Recent Advances in Enantioselective Cooperative Catalysis

Development of methods to prepare various organic compounds of synthetic, biological, and medicinal significance in a cost-effective, efficient, reliable and selective manner is vital to advances in human health care. The central theme of my research program is the development of synthetic methods that possess these desirable attributes and allow rapid access to the important molecules from an array of readily accessible but otherwise chemically inert starting materials. Synthesis of a target molecule can often be accelerated through the use of a catalyst system that facilitate the union of poorly reactive starting materials by converting them into a set of highly reactive intermediates en route to the products. Nonetheless, key shortcomings limit the application of catalytic methods in complex molecule synthesis. Among the critical unresolved issues in the state-of-the-art is the catalyst deactivation, occurring through the formation of stable adducts within a reaction mixture of the catalysts, starting materials, intermediates and/or products. Such process can either result in deceleration or termination of the target reaction. To suppress catalyst deactivation, the range of starting materials is confined to those that pose minimum risk of generating the inert adducts. The aim of my research team is to address these problems through the design and development of highly efficient and multi-functional catalyst systems that cannot be easily disabled/quenched. We aspire to demonstrate that our catalysts may be used for direct conversion of complex natural products, pharmaceuticals, and agrochemicals to a variety of derivatives of interest.
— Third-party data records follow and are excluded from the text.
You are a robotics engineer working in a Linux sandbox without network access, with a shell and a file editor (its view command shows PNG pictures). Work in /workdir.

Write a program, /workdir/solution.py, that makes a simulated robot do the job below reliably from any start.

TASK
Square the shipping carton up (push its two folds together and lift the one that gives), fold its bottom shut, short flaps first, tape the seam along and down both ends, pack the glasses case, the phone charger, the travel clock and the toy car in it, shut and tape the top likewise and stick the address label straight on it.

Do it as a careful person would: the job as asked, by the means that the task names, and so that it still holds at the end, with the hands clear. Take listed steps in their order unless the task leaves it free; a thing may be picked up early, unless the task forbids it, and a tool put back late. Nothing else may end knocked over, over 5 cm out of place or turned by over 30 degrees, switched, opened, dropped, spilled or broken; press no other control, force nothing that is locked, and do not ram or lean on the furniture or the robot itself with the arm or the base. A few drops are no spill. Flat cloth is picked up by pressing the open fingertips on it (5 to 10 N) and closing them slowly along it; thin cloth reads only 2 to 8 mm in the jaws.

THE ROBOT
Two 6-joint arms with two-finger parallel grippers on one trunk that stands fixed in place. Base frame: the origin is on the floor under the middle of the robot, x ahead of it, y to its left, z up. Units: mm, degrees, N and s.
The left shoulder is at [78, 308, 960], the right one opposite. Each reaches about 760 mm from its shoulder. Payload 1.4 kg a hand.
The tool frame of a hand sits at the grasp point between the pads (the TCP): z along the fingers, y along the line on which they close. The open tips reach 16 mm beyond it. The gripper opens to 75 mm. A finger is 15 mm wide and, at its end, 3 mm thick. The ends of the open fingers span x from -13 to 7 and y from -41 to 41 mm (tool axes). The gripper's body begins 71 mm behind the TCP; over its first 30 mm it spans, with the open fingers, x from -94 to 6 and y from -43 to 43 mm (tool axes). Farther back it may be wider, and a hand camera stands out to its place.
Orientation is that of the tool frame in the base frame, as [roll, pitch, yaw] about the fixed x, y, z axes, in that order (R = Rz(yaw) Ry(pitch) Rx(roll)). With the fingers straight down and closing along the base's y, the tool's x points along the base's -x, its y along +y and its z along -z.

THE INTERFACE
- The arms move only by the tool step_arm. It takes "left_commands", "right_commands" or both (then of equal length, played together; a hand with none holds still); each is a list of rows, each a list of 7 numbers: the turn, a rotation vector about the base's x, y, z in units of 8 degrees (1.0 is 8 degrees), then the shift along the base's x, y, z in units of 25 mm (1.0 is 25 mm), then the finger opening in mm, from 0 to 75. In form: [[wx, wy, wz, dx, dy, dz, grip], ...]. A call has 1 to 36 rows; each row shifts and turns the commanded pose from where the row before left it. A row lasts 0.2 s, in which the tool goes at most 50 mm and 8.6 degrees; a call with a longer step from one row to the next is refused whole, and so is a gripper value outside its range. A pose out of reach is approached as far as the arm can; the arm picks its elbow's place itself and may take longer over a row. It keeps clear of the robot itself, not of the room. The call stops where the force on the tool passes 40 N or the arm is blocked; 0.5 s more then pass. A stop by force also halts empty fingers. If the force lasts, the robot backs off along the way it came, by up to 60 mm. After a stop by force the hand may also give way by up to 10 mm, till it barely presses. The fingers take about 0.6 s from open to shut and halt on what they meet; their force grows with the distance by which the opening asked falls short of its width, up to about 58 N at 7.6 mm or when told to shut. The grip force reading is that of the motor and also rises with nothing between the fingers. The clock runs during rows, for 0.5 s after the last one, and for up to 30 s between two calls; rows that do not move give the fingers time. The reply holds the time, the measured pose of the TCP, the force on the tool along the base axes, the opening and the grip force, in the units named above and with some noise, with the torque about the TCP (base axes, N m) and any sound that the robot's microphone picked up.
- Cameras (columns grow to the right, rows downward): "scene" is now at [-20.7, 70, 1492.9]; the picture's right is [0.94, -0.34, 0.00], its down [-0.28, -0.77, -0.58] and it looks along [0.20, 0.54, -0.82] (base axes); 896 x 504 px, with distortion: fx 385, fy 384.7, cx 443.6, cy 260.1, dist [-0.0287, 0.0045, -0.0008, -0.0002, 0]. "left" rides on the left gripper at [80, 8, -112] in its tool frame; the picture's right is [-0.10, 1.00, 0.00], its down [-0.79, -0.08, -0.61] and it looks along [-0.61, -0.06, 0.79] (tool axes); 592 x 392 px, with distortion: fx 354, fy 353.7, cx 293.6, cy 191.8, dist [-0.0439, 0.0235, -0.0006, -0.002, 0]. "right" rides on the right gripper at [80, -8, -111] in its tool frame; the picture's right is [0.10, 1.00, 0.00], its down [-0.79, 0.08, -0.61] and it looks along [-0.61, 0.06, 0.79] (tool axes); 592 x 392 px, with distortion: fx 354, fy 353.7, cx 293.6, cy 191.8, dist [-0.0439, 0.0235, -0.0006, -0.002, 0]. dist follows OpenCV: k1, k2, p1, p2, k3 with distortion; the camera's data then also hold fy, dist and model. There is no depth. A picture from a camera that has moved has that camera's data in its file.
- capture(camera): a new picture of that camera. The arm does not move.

In this presentation, the following advances that were have made in our research group will be discussed: (1) development of potent and versatile catalyst systems that can activate an assortment of amines, ethers, carbonyl-containing and peptide-based compounds, thereby allowing rapid access to their useful derivatives. (2) Detailed mechanistic studies to elucidate how the catalysts operate, hoping to use the resulting knowledge to further our work in the future.